Das Gefühl war schon etwas komisch.
Grenzüberquerungen zu Fuß sind mir ja schon aus Mittelamerika bekannt.
Aber das war anders.
Die Stadt ist ja bekannter Weise geteilt. Durch die Mitte verläuft eine Mauer und damit auch die Grenze.
Die sternförmigen Mauern die man auch auf dem Bild oben im Blog sieht, gibt es auch immer noch. Sie prägen das Stadtbild wirklich sehr und das macht es noch bizarrer auf die andere Seite zu gehen. Man begibt sich in ein anderes Land, aber das Prägnante, die Mauern bleiben.
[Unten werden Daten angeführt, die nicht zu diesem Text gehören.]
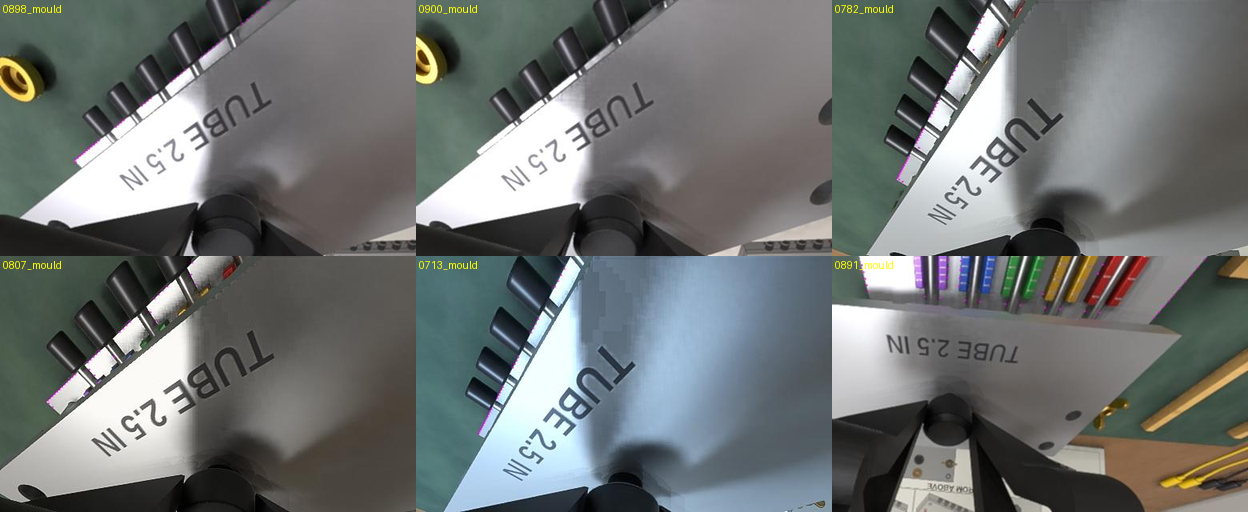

Das Zentrum von Lefkosia auf der anderen Seite ist, so weit ich es gesehen habe, sehr schön. Alles ist unglaublich sauber und grün! Aber das ist eben nur das Zentrum. Ich habe mir überlegt, ob das vielleicht zur Propaganda der Regierung gehört, dort alles prächtig aussehen zu lassen, damit die Touristen, die mal eben schnell rüber kommen einen guten Eindruck haben. Wenn man dann aber etwas weiter fährt, wird alles schnell wirklich armselig im Gegensatz zu dem reichen Zypern.
Aber der Vorteil der Armut (oder des „nicht-ganz-so-reich-seins“) ist, dass das Busnetz zwischen den Dörfern wirklich gut ausgebaut ist, weil eben nicht alle ein Auto haben. (Hier wird man ja immer schief angekuckt, wenn man sagt, man würde den Weg nach Hause zu Fuß bestreiten. Marathon-Anmutende 20 Minuten!)
Wir sind dann in die „Geisterstadt“ Famagusta gefahren und haben uns die venezianische Festung angekuckt, einen Döner gegessen (na klar!!! The return of the machine!) und sind noch kurz an den Strand und ins Wasser gehopst.
Der hintere Teil des Strandes liegt im UN-Sperrgebiet (ich weiß nicht ob das der korrekte Terminus ist), ist mit Stacheldraht abgetrennt und ist von riesigen Hotelbauten gesäumt, die aber alle seit 1974 verlassen sind und eben wie eine Geisterstadt dastehen.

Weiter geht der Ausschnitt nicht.